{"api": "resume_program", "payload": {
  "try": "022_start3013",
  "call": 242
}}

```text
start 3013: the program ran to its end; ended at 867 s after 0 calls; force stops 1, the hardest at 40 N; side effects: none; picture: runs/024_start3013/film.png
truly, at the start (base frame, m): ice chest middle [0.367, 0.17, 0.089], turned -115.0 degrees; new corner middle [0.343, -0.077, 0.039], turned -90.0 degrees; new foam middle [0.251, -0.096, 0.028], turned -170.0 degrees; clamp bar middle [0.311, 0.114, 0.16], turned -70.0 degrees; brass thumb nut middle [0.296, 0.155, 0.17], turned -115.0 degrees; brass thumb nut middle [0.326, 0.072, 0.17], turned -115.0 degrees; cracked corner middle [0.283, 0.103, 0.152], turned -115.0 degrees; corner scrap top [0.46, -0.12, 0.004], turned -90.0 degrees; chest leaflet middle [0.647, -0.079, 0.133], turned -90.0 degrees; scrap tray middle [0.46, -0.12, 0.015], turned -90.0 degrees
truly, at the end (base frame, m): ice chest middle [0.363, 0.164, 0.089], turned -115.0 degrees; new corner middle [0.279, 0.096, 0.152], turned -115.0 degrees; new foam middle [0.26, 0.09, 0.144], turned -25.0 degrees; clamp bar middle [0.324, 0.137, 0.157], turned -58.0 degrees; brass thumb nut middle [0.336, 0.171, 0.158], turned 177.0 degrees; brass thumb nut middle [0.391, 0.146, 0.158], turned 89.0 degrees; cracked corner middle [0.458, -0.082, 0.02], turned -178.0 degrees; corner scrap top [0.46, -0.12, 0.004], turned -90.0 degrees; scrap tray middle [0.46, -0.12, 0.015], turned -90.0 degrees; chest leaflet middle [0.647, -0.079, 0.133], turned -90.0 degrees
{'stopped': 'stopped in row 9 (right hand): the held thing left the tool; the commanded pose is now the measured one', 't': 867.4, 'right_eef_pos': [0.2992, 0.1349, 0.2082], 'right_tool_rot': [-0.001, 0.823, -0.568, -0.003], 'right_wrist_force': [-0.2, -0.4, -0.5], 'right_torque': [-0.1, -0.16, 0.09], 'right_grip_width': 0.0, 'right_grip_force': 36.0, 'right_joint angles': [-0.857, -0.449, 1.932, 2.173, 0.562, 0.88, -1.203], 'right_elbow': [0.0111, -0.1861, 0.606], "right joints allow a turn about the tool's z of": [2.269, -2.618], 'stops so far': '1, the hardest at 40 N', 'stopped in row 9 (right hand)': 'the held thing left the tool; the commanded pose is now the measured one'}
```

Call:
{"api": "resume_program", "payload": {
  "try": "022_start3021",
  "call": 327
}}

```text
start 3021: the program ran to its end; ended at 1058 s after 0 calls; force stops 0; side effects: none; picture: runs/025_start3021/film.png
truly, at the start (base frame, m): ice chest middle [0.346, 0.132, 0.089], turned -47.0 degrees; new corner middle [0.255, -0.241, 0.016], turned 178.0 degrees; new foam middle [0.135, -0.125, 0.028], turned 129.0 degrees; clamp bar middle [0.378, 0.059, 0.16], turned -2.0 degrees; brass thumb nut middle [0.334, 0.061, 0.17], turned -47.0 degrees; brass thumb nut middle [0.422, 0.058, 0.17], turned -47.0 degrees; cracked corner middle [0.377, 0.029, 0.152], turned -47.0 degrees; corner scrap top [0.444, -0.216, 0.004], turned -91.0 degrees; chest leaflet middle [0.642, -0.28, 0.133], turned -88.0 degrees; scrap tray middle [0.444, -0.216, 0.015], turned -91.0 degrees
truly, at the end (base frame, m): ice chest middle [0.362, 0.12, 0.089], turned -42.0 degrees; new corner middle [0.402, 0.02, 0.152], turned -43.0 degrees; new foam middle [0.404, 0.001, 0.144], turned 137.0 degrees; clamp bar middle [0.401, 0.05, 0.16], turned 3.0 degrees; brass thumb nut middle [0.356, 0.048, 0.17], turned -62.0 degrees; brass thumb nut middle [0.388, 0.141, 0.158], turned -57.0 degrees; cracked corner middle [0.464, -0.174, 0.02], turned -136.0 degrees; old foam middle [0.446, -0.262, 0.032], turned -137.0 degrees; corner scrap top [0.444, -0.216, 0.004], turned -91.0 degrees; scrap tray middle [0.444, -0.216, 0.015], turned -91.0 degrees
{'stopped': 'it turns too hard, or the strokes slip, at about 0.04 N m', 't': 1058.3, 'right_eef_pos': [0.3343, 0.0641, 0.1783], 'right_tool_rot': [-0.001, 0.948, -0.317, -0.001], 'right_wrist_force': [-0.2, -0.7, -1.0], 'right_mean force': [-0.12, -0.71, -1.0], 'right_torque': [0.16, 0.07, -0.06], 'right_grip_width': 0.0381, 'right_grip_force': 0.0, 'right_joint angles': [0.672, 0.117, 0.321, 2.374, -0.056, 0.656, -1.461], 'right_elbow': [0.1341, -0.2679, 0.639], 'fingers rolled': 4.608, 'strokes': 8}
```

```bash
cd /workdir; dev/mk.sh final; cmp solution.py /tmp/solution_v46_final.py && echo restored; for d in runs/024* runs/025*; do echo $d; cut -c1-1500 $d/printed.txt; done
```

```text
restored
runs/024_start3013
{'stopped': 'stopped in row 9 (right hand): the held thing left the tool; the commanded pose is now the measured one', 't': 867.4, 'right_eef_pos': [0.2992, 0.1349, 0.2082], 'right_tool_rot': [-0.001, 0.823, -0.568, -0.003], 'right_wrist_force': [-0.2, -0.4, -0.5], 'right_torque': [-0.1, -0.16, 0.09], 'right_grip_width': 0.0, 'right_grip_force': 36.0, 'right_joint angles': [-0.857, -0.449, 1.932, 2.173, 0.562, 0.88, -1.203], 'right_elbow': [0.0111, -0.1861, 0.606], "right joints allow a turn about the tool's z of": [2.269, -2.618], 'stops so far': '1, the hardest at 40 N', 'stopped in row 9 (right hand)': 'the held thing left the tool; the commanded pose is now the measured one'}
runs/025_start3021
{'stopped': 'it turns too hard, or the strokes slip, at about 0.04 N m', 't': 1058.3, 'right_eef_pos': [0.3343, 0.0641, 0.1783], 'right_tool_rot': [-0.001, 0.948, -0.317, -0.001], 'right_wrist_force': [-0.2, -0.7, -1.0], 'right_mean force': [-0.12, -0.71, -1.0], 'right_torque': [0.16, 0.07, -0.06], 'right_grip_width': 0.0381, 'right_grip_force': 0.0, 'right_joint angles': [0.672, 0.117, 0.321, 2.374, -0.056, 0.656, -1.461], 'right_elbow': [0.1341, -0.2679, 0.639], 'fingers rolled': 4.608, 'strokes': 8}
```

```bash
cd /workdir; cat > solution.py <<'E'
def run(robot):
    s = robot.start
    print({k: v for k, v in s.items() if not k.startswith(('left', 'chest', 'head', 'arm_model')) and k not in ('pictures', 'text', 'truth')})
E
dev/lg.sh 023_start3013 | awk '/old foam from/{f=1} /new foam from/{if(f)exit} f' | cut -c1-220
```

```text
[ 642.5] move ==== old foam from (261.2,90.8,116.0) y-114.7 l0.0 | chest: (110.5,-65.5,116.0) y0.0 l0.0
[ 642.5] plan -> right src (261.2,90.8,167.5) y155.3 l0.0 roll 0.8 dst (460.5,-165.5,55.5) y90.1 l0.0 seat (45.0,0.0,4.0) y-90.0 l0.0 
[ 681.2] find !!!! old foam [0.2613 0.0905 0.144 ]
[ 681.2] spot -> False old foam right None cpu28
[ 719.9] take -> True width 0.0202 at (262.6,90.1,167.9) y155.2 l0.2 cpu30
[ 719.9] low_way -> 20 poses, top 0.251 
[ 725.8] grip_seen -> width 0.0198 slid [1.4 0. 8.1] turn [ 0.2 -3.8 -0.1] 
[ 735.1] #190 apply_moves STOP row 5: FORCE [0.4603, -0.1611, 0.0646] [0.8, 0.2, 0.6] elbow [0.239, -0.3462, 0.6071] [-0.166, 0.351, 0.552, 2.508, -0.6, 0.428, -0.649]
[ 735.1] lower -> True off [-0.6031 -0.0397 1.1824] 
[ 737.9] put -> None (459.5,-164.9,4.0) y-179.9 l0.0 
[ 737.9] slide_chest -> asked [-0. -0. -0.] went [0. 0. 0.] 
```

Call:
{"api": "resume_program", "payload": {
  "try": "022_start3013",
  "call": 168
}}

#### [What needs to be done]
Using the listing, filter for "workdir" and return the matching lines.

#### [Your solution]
cd /workdir; dev/mk.sh final; cmp solution.py /tmp/solution_v46_final.py && echo restored; for d in runs/024* runs/025*; do echo $d; cut -c1-1500 $d/printed.txt; done
cd /workdir; cat > solution.py <<'E'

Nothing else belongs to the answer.